To enhance this natural surveillance, the parking structure should be designed with few vision barriers. Levels should be as open as possible. Pillars are preferable to supporting walls. If a supporting wall is required between parking spaces, floor-to-ceiling openings will improve sight lines and reduce hiding places.

The parking structure should also be designed so that patrons can see either their destination or their vehicle at all times while walking to and from the building. So-called split levels where patrons have to walk up or down a half-level to reach the elevator or stairs are not advisable because they create vision restrictions.

Hiding places such as alcoves or recesses can be ambush hazards. If these corners cannot be avoided, they should be fenced off with materials such as chain link fencing or bars that patrons can see through.

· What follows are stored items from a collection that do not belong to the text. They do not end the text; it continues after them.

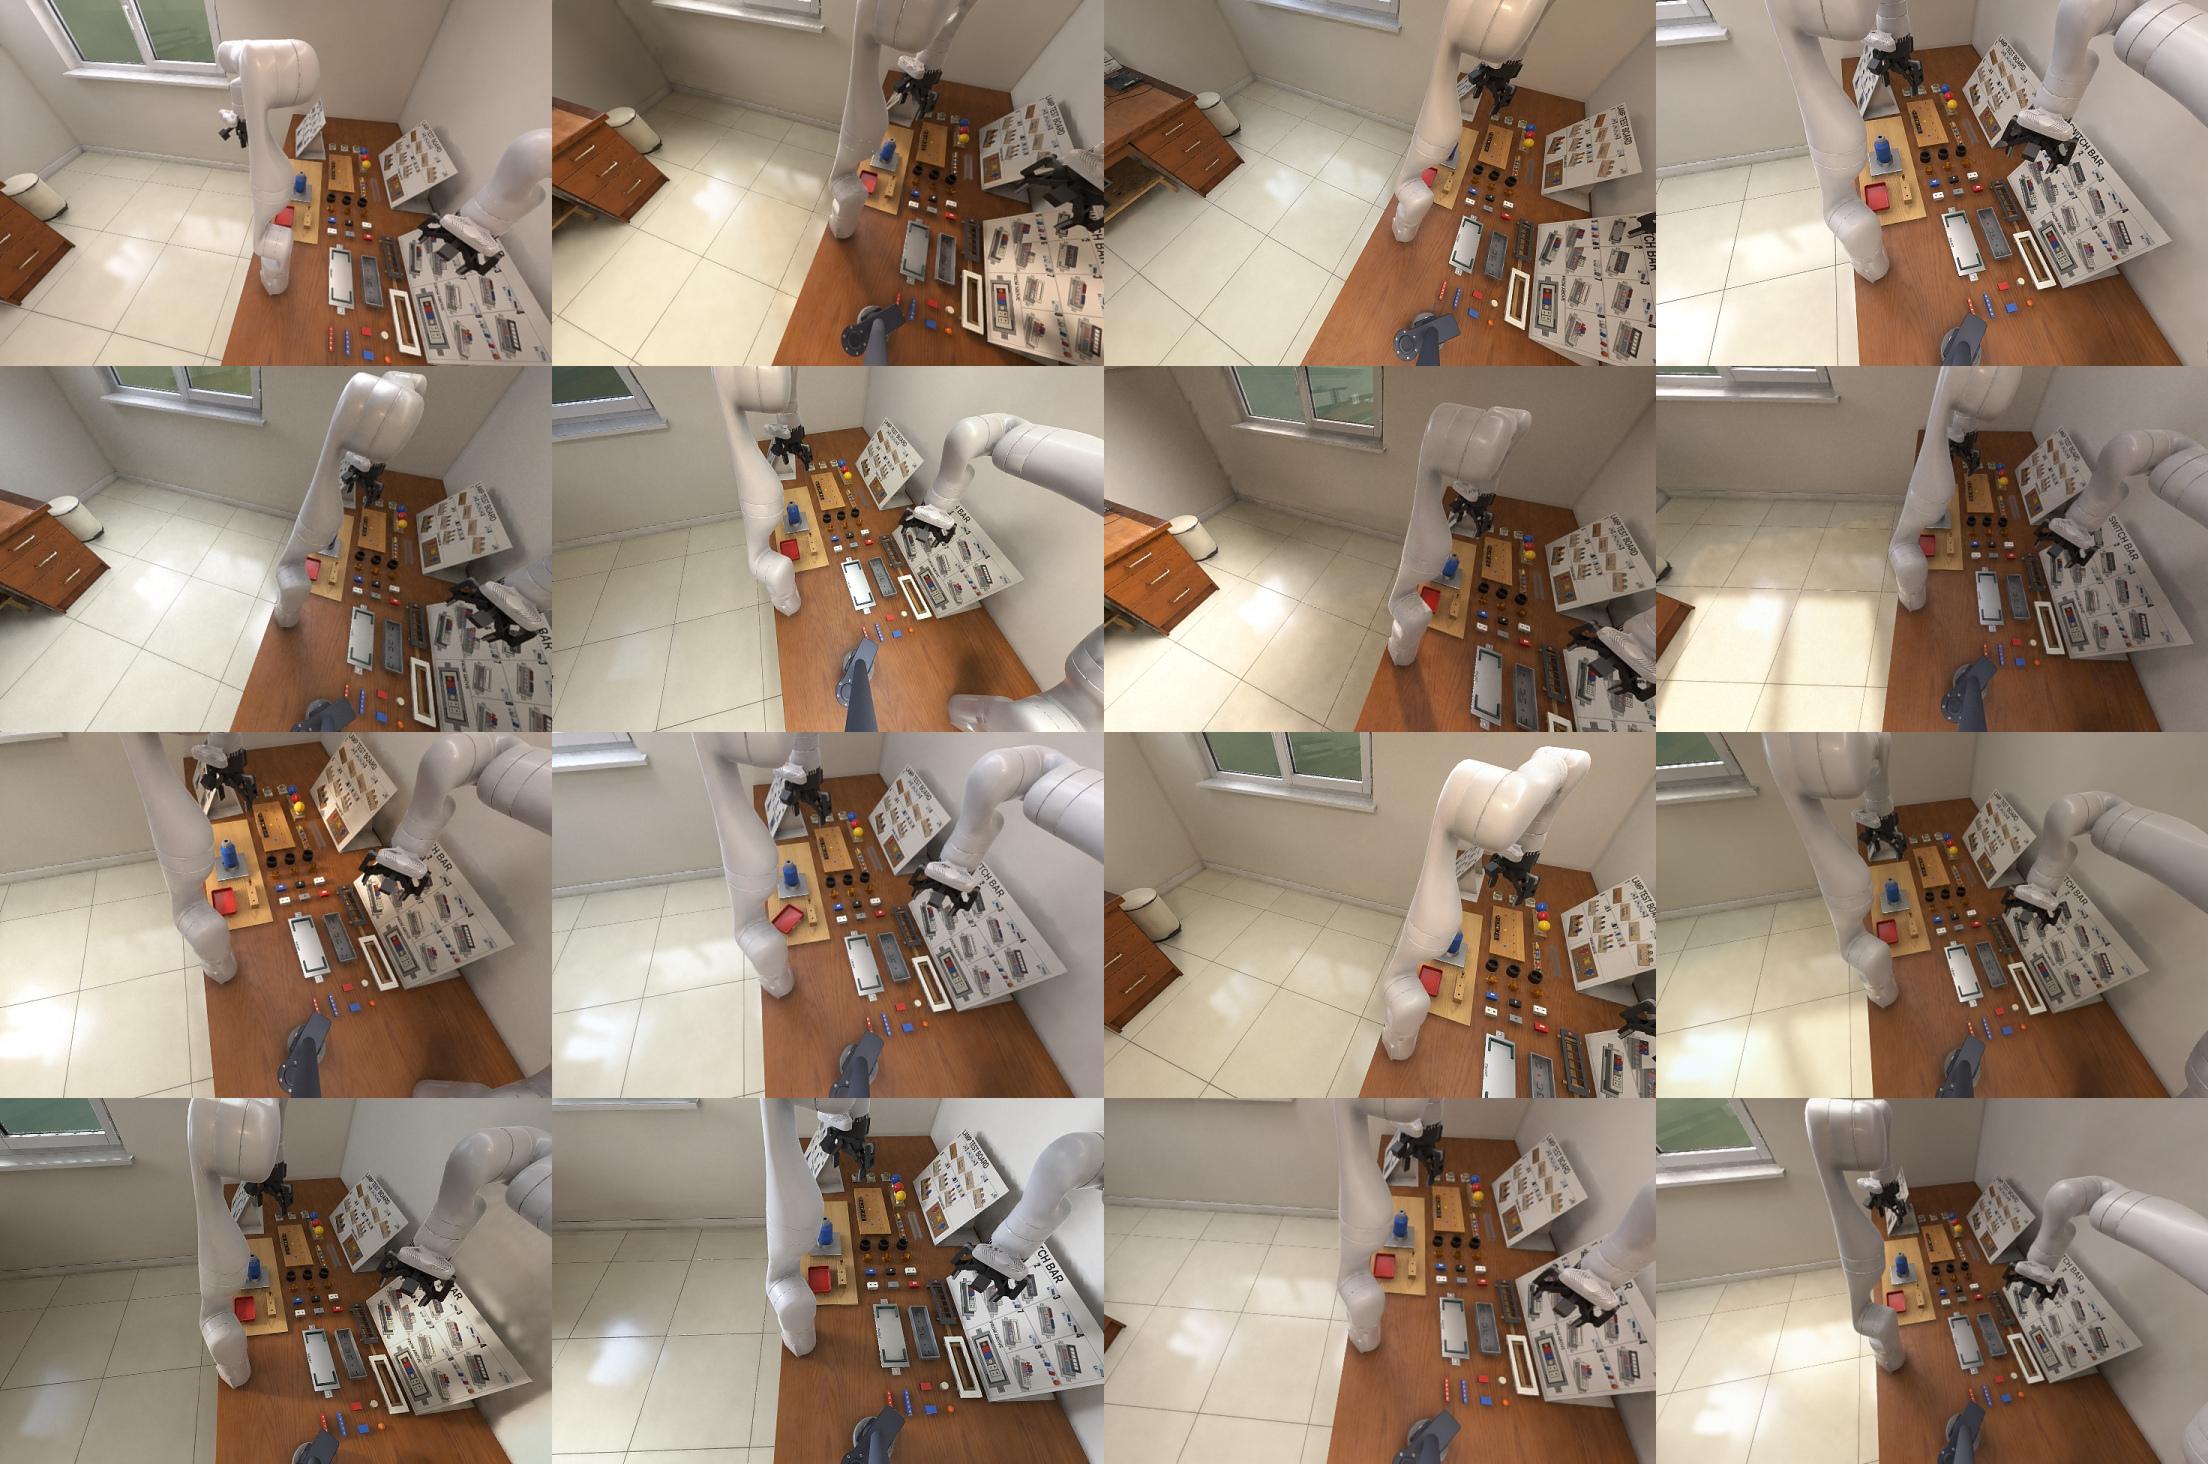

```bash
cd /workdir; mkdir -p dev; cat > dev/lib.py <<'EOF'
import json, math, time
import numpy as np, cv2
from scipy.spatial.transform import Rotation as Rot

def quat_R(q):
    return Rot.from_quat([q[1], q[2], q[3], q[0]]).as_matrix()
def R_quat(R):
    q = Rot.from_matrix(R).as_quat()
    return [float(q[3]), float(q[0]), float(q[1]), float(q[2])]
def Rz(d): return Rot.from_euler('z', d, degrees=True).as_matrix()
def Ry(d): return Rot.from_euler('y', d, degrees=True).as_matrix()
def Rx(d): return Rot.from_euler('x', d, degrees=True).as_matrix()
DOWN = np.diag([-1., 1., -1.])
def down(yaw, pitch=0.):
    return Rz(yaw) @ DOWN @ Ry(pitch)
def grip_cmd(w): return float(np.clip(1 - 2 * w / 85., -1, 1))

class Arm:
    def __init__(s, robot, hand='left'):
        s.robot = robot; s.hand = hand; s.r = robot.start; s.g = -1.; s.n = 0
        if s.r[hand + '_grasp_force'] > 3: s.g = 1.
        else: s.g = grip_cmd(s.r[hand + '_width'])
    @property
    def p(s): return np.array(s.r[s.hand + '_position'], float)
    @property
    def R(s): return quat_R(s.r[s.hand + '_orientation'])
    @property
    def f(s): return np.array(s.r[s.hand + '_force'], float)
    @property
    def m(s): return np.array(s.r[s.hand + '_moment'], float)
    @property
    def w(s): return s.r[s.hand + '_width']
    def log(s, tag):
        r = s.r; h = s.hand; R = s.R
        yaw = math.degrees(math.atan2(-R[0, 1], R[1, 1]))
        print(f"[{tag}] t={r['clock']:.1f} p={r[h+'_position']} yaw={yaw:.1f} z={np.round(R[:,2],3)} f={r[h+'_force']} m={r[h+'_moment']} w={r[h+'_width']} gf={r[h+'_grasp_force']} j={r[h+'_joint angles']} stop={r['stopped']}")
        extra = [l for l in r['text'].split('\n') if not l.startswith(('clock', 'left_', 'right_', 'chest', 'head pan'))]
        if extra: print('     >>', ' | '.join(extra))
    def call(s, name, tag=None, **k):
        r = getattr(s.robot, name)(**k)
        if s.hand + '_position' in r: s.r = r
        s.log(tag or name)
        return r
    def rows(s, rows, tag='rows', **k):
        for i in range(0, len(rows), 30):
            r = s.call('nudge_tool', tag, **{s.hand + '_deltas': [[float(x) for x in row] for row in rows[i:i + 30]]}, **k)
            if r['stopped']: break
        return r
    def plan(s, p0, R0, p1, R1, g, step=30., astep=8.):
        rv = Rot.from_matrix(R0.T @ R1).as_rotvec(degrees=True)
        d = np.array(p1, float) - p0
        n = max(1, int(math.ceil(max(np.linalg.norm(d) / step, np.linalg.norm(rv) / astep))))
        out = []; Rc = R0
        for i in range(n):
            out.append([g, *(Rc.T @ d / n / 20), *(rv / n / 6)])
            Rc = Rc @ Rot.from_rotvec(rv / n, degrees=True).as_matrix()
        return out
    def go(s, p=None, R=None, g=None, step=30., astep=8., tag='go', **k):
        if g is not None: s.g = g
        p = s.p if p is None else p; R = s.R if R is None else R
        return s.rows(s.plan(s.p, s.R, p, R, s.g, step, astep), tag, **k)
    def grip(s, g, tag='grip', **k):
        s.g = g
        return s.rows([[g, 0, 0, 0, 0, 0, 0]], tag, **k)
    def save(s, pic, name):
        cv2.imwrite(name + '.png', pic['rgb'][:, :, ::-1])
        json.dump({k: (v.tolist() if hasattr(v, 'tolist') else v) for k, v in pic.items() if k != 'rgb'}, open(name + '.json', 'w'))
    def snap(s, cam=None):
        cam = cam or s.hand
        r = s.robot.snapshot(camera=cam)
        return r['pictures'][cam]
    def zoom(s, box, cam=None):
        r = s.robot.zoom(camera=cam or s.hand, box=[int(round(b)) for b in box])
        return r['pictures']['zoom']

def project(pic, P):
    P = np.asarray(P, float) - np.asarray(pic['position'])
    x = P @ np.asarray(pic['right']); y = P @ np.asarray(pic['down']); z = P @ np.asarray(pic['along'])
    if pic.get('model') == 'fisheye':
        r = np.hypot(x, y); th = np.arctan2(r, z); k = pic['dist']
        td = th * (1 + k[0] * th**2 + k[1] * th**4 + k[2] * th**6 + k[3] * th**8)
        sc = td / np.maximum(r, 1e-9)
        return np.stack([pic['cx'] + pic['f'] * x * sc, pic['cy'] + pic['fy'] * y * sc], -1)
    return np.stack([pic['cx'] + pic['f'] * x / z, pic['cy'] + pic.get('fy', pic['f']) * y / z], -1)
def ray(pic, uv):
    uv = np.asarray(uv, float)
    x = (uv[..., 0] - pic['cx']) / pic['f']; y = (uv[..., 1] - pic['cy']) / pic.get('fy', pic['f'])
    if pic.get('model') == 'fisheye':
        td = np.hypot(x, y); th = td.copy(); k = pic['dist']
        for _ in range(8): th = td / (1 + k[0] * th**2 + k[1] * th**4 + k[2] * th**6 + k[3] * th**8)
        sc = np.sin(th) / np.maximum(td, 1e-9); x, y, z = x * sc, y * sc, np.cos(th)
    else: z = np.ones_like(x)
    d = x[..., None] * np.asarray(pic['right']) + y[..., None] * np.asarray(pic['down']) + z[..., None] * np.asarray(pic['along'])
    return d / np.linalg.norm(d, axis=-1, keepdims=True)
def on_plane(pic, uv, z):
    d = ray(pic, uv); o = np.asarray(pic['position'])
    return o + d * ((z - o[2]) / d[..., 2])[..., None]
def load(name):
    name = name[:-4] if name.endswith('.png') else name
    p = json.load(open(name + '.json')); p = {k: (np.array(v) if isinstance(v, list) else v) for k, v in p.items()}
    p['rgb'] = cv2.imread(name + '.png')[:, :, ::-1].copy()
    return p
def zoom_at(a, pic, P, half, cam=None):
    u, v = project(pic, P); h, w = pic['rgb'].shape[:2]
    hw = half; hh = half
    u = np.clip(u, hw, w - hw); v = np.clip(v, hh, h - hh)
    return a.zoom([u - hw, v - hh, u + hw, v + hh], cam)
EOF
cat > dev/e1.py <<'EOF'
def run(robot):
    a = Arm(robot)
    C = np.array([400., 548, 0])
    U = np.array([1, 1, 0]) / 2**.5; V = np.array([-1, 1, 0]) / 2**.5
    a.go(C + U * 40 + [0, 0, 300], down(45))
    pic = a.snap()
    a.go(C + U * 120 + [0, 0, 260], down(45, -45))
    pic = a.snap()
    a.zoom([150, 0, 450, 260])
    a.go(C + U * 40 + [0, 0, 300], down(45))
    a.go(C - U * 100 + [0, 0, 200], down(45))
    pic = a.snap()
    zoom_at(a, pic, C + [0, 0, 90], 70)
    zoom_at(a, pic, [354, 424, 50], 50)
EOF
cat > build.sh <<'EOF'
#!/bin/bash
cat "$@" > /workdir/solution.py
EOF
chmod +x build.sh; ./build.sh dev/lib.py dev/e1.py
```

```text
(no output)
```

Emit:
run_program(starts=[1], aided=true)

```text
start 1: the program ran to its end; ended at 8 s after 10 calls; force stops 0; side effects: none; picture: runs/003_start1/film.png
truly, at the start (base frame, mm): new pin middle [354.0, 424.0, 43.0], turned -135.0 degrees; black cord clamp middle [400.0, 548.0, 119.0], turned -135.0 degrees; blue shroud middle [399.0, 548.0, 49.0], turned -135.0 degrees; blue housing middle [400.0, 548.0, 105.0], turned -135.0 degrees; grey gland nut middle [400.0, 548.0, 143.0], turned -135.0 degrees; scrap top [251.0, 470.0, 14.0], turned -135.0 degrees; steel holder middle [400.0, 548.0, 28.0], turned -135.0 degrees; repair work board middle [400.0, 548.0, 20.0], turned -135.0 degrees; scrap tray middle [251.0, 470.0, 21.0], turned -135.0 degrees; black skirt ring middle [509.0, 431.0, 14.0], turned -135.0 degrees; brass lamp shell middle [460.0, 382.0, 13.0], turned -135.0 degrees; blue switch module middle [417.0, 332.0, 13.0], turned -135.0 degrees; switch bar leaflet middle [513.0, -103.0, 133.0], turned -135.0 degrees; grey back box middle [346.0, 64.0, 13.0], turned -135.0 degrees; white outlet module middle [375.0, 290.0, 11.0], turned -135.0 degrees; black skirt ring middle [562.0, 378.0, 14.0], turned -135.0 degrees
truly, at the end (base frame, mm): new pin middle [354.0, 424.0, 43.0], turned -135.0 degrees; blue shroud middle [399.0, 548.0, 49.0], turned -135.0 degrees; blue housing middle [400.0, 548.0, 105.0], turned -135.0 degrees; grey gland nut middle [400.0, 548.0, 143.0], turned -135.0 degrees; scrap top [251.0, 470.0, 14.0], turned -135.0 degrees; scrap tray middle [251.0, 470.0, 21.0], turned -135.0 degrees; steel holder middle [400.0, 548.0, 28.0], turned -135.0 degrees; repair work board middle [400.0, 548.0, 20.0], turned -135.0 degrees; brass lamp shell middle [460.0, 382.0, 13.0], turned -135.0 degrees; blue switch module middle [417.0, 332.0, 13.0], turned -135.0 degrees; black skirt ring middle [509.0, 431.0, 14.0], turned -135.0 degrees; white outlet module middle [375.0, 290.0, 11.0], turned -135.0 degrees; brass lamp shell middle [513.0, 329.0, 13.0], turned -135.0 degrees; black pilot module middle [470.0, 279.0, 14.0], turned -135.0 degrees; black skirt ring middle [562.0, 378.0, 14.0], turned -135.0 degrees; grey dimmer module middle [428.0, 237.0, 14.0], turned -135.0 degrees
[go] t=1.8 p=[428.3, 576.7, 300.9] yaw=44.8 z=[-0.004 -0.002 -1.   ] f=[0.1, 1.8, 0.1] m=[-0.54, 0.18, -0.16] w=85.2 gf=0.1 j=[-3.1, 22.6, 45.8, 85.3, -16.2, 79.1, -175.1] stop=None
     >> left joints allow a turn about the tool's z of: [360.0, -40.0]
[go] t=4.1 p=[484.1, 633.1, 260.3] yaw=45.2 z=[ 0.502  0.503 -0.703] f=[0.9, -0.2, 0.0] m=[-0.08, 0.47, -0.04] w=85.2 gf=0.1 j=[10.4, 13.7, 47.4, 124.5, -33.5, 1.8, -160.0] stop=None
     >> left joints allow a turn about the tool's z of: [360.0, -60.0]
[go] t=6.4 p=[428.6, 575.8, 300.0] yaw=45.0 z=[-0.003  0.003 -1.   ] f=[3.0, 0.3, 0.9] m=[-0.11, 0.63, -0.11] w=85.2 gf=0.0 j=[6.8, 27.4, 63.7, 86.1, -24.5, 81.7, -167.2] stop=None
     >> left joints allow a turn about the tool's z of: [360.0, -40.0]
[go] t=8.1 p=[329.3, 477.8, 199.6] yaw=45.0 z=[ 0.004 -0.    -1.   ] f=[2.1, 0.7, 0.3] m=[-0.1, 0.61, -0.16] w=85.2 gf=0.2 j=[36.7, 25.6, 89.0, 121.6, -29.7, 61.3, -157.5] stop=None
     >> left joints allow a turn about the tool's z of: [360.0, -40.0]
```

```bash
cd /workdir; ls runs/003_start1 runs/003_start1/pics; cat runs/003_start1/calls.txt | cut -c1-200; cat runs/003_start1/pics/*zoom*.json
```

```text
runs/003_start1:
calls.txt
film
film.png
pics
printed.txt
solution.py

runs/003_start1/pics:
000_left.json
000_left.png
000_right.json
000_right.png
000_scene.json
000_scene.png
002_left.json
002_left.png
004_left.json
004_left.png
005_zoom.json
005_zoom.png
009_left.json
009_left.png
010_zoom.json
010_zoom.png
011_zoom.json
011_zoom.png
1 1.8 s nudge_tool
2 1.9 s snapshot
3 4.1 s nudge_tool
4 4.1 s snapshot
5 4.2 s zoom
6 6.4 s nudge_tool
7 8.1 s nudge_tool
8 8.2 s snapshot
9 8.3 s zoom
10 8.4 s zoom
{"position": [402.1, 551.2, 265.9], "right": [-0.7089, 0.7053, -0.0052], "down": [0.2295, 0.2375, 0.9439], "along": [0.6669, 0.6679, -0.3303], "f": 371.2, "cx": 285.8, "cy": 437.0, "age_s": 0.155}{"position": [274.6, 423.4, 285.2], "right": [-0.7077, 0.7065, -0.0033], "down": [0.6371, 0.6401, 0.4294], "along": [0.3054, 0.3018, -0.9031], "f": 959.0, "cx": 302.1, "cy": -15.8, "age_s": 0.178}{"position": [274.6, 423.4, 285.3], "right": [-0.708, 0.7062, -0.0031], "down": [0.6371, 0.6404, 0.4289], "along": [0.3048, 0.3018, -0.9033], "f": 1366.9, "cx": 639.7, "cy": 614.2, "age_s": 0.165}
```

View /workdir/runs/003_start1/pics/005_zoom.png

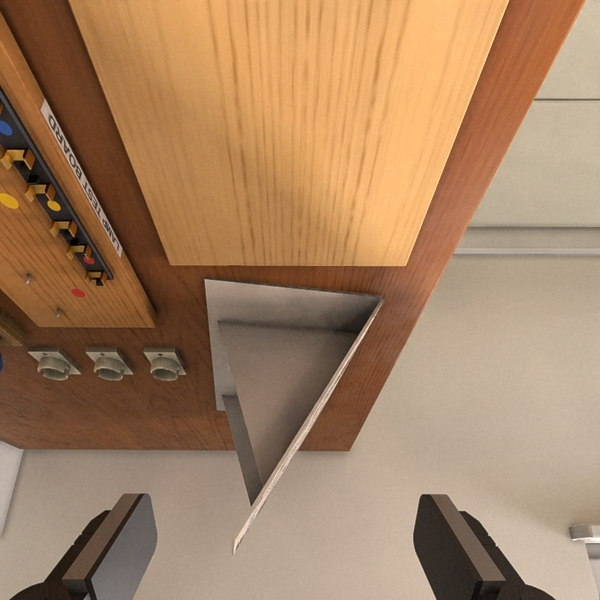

To enhance surveillance, the stairwell doors, elevator lobby doors, and elevator lobby walls should incorporate as much glass as possible. For above-ground parking decks, designers should consider placing the stairwells on the building exterior and using glass panels for the outer walls.

Criminals like to prey on people who appear lost or confused. For this reason the parking lot design should incorporate large, highly visible wayfinding signage to mark elevators and stairwells.

Lighting No. 1 concern

Focus groups on parking lots routinely identify lighting as their number one security concern. In general, parking structure lighting should conform to the Illuminating Engineers Society of North America (IESNA) Standard RP-20. During the day garage ramp entrances require 500 lux, garage driving lanes measured 20 metres from the ramp (facing inwards) require 20 lux, and garage interiors (stalls and driving lanes) require 10 lux. At night the required light level for all three areas is 10 lux.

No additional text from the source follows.